Do I have to?
But what if I get a trimmer track or something similar?
Still yes, but trimmer tracks are nice for keeping the tips dull between trims.
But it’s really hard and my gliders hate it!
That’s not a question, but I feel ya, and you still have to do it.
Besides protecting your eyesight and conserving blood by reducing scratches and punctures, nail trims are also vitally important to your gliders’ safety and health. Glider nails will stick to fleece and are much worse with other fabric. I have seen nails so sticky the glider could not leave the pouch to get water or food, leading to serious issues with dehydration and malnutrition. I have also seen a glider’s nail get so long that it curled back into the footpad and created a nasty sore. So, yea, you’ve got to master this one, no matter what it takes.
How often must I brave this hellscape?
I notice my gliders nails getting sharp again within 2 weeks of a trim, and sticky again about 4-6 weeks after a trim. I usually cannot let them go past 8 weeks between trims, because at that point they are too sticky to navigate their cage or walk on my shirt. Visually, a glider’s nails need to be trimmed when the curve of the nail begins to curve back toward the glider instead of away from the glider.
Can I just get someone else to do it for me?
Sure! Most glider vets will trim nails, though this can get expensive if you have multiple gliders. Tons of experienced glider owners offer nail trimming services for their local glider communities, and it is worth frequently posting in your local glider FB group to see if anyone volunteers. I offer free nail trims in Garden City, Michigan and get people driving up to 2 hours to visit me (text 734-707-7677 to make an appointment). I am slowly building a the sugarglider.directory website that will plot nail trimmers on a map to let you easily find the closest one, but it’s a long-term project so don’t expect much for a year or so on that one.
OK, fine.
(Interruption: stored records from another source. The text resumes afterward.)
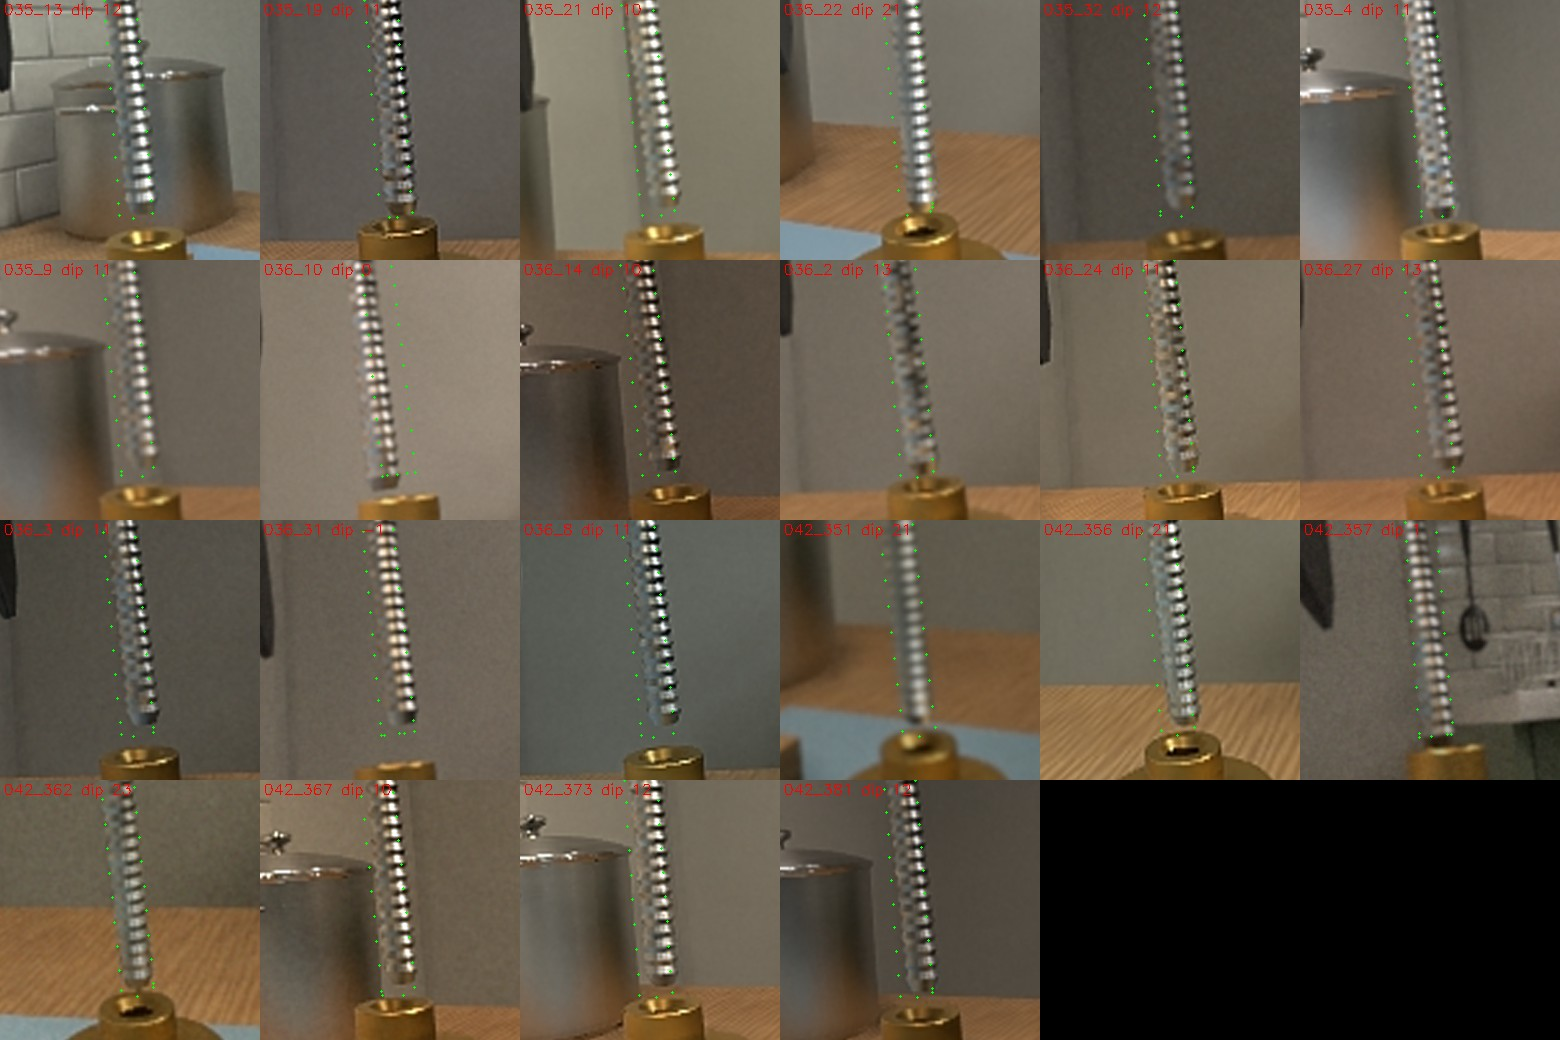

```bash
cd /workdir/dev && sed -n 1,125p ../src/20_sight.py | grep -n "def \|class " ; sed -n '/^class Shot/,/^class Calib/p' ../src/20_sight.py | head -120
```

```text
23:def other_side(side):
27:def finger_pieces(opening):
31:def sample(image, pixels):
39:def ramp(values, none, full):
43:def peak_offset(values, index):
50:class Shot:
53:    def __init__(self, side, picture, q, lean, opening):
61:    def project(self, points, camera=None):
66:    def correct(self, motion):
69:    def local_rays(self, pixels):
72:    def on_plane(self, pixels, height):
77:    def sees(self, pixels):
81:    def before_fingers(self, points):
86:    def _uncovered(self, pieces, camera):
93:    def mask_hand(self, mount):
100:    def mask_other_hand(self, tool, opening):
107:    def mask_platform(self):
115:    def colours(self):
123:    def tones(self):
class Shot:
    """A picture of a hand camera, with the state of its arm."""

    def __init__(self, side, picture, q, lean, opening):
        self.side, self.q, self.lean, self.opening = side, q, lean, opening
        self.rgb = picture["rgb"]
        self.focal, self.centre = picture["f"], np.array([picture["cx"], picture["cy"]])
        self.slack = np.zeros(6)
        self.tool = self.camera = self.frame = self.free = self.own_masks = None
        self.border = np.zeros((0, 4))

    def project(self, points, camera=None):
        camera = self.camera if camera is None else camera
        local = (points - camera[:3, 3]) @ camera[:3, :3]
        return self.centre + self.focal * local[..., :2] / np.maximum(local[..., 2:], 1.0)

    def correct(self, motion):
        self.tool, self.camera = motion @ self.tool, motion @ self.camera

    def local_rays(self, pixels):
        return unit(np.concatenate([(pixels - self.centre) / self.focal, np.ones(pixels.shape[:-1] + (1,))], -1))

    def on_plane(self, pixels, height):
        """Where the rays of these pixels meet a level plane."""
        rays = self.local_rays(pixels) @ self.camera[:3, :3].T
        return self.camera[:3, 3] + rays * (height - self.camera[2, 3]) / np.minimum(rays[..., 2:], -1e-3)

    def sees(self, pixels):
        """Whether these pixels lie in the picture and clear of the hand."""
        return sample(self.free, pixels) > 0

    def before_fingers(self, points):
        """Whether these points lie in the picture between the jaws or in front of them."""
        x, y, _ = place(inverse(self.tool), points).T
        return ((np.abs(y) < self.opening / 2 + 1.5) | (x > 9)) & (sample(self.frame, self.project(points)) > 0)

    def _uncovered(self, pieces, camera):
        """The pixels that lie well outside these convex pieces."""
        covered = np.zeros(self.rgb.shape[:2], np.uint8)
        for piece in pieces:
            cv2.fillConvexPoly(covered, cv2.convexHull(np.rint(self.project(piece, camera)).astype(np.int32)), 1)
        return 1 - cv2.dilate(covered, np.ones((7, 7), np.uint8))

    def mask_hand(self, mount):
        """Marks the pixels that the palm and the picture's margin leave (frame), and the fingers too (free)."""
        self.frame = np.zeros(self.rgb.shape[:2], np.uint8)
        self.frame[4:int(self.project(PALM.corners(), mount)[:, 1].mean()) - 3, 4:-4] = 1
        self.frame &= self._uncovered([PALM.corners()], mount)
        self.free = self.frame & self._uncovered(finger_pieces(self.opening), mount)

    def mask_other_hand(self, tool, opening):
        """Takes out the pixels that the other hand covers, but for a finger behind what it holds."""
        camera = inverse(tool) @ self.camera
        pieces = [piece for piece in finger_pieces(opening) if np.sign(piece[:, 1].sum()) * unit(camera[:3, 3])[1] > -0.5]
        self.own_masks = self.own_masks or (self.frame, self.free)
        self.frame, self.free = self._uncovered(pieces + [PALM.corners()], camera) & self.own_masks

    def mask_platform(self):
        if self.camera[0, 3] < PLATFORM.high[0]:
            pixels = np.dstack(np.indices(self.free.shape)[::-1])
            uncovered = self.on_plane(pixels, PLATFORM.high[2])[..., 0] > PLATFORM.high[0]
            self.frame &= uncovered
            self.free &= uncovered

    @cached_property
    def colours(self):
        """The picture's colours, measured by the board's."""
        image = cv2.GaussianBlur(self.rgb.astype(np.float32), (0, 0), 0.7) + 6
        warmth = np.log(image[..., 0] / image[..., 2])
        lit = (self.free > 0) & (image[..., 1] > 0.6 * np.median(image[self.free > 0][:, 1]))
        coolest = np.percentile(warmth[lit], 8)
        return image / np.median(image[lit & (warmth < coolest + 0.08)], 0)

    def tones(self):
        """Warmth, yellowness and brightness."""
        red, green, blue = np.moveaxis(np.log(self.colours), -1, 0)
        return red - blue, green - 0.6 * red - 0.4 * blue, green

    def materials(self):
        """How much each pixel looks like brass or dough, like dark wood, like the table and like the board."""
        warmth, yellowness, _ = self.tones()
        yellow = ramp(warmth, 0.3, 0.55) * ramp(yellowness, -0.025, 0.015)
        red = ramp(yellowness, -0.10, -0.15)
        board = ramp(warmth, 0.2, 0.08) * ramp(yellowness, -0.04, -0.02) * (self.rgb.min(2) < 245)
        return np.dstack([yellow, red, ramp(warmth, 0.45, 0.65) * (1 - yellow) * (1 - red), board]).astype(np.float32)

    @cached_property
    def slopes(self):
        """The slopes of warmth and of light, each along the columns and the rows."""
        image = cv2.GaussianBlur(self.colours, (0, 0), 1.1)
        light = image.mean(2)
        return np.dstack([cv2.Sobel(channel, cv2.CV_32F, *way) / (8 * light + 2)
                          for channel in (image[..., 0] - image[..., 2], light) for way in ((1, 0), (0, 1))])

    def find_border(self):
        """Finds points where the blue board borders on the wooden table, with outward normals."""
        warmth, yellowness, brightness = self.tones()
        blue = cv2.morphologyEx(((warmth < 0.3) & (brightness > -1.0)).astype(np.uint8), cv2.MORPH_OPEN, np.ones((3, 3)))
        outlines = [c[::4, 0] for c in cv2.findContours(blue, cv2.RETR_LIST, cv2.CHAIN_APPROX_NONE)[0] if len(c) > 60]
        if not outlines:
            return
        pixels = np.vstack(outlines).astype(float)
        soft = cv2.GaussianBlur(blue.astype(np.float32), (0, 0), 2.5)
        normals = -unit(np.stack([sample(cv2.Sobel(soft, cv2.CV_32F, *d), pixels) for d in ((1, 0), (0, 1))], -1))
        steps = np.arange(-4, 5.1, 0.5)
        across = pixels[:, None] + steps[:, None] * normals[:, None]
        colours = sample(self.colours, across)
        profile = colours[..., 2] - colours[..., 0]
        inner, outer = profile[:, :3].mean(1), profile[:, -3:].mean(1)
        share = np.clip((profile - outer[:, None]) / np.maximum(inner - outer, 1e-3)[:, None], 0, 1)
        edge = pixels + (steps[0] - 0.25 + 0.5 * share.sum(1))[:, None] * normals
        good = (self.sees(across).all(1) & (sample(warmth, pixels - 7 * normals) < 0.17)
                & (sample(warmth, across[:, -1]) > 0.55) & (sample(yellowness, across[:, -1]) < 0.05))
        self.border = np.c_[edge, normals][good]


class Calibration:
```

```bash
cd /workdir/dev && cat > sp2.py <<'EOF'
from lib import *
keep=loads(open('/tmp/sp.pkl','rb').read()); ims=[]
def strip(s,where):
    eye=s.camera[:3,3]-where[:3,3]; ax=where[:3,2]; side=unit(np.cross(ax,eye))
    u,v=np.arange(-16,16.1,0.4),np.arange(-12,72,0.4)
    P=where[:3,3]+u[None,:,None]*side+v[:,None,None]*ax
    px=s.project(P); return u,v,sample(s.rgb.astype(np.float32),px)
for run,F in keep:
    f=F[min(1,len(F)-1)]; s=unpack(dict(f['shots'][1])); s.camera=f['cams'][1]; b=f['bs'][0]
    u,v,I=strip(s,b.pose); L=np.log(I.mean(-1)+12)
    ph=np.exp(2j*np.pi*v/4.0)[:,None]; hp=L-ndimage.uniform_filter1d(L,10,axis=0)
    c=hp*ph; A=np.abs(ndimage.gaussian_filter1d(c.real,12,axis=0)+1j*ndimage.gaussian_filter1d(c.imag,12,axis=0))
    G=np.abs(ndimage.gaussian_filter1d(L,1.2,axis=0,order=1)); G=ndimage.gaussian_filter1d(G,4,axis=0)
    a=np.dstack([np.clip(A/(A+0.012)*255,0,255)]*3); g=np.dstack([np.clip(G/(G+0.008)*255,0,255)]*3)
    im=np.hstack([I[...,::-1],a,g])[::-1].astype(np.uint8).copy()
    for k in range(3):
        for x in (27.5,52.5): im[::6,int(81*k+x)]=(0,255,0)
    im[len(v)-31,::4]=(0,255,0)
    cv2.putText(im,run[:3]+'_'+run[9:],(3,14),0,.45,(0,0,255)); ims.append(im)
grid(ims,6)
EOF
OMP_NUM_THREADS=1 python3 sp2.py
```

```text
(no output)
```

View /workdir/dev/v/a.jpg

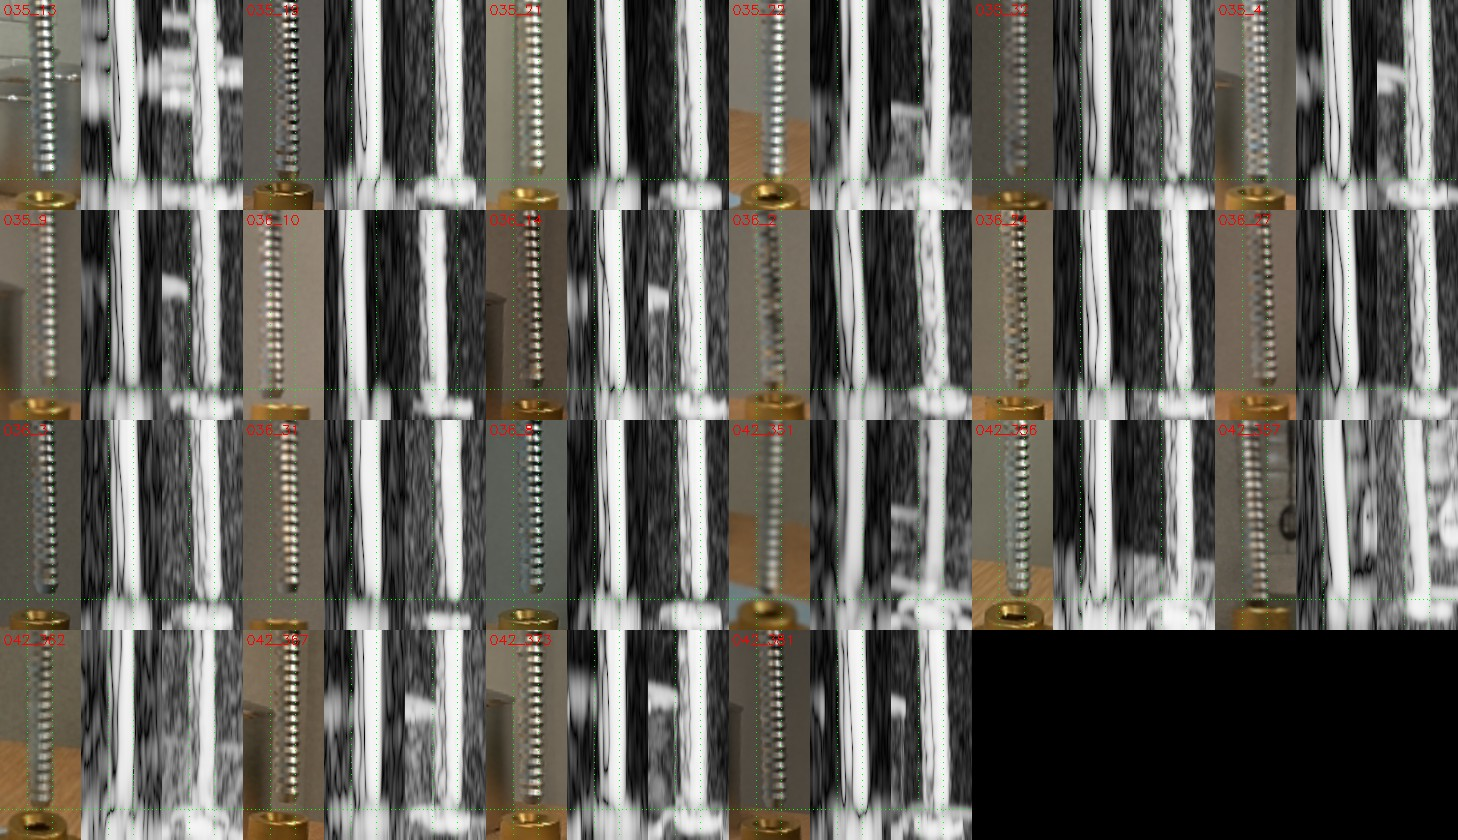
I’ll have to do it myself. How do I trim nails?
Start with getting the right trimmers. Regular fingernail trimmers can work, but they are not ideal. I prefer trimmers with a flat cutting edge that protrudes out to one side into a point (see image). They are called cuticle trimmers, but when you google that you have to wade through a bunch of the other kind of cuticle trimmers to find these. These trimmers let me see the nails in the clippers much better, which speeds up the process and makes it safer.
For your first few times, you may want some cornstarch or styptic powder in a shallow dish, you can dip a bleeding nail into it to stop the bleeding. I honestly don’t find this necessary. In the rare instances I have cut too close and they bleed, it is one just one drop and clots immediately on its own.
You will be aiming the cuts to be past where the nail tapers into a thin needle, leaving them just enough needle to grip. Try to angle the cuts to leave them a sharp tip on the outer curve of the nail that tapers into the inner curve of the nail (see image) to reduce falling after a trim. They will fall kind of a lot for the first two or three days after a full trim, especially if they are of the chunkier variety.
There are many methods to trimming, here are just a few that I use, and some others I know about but haven’t personally mastered yet.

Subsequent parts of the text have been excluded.